I planned to steam a barramundi yesterday but there was none to be had so my fishmonger recommended a bream. About $15 a kilo so $8.70 for a fish for two people. I followed the instructions in one of my favourite cookbooks “Food of China”. The difference is that you don’t steam the fish with the ginger and spring onion. Well you steam it will a tablespoon of ginger, and a marinade of rice wine, soya sauce and sesame oil. When the fish is done (8 minutes for ours) you heat up some vegetable oil and sesame oil until it’s smoking, then you garnish the fish with sliced spring onion and julienned ginger and pour the oil over the fish. It makes a wonderful crackling and sizzling sound. Serve with lots of rice so you can spoon the sauce over it, taking care to avoid any bones!!

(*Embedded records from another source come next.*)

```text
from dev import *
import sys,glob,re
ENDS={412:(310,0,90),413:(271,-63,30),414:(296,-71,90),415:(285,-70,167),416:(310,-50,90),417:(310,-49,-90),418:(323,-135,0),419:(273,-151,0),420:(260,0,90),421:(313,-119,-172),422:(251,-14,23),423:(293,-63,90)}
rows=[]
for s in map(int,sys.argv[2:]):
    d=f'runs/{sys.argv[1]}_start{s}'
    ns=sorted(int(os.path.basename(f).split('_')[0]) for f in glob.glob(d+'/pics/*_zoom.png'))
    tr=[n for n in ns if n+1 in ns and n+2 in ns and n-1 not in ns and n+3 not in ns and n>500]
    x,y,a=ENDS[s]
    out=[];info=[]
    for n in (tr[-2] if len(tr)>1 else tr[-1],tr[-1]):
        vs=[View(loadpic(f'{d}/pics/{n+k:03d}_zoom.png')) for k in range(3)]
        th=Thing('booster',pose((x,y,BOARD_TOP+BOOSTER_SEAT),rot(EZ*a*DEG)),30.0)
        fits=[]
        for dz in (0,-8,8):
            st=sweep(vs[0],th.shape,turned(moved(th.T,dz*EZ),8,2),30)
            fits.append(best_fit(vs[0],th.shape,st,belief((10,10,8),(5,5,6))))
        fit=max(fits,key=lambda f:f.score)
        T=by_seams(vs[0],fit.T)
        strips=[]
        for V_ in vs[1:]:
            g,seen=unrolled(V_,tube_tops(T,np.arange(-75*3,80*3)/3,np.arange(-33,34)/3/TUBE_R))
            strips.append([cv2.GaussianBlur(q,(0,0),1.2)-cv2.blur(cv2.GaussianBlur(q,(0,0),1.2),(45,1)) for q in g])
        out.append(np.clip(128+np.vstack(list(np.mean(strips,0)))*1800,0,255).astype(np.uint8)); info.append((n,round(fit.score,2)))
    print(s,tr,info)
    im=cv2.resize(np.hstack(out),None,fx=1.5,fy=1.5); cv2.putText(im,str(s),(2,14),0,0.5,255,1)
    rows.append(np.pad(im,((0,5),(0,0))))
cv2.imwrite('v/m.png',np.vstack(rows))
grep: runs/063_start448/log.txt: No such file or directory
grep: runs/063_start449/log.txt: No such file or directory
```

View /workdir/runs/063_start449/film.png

The bream was wonderful - the best fish we’ve had so far! The flesh was lovely, white and soft and smooth, and slightly sweet. There were few bones.

So we ate for less than $5 a person - a meal that might cost us more than $20 in a restaurant! Very easy and really quick to prepare and cook, just a bit of chopping at the beginning. Katsudon gives this five stars!